People were treated with respect and dignity. They were supported to make decisions about their daily lives and things that were important to them. People chose when to get up and go to bed, what to do and what to eat and staff respected their choices. People chose how to spend their time and were provided with activities at home and in the community. We saw that staff had a good understanding of people's needs and their individual methods of communication and that people were relaxed with staff. There were enough staff on duty to support people safely.

People were encouraged to be as independent as they could by helping with tasks such as cleaning their rooms and preparing meals in line with their individual skills and abilities.

People's rooms were personalised and they told us or indicated by thier preferred methods of communication that they liked the rooms and had chosen the colour schemes.

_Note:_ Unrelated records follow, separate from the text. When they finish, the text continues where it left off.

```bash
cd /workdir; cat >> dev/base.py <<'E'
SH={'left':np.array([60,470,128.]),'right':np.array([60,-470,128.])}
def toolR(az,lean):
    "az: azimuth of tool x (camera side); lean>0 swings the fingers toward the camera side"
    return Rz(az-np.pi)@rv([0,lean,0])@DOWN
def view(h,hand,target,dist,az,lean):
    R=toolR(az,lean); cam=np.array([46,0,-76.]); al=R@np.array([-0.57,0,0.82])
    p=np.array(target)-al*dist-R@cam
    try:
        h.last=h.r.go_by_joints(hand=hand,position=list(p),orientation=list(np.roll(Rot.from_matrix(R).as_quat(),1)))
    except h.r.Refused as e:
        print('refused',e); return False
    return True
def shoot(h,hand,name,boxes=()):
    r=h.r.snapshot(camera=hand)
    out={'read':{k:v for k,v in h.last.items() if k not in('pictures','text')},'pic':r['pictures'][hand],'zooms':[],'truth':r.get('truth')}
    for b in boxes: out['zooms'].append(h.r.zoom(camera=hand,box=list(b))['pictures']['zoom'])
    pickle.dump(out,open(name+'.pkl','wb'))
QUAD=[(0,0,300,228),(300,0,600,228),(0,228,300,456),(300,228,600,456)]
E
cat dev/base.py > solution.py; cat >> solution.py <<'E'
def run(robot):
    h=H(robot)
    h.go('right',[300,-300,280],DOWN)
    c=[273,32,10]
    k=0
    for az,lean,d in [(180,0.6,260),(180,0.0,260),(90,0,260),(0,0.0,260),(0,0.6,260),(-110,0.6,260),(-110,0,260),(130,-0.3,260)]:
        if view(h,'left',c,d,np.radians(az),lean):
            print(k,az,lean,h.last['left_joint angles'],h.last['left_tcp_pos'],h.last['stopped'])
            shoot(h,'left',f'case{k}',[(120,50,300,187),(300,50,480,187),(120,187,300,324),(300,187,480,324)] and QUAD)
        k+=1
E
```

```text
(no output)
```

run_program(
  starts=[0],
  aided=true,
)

The provider made regular checks of the service to make sure that people were getting the support they needed and the service was safe. These included asking the people who lived there for their views.

7 October 2011

During a routine inspection

During our visit we saw that staff treated people that use the service with respect. We saw that staff listened to people and took their views seriously and always answered their questions in a way that they could understand. We observed that the people were happy and relaxed. They were involved in planning their own care and how they preferred to be supported.

People told us and indicated that they received the care and support that they needed at May Lodge.

Staff told us that care plans had enough information about how to look after people in the best way. They said that they thought the training they received was adequate to meet the needs of the people living in the home.

Staff also told us that they felt that the organisation did not listen to them when they raised concerns especially with regards the maintenance and up keep of the home.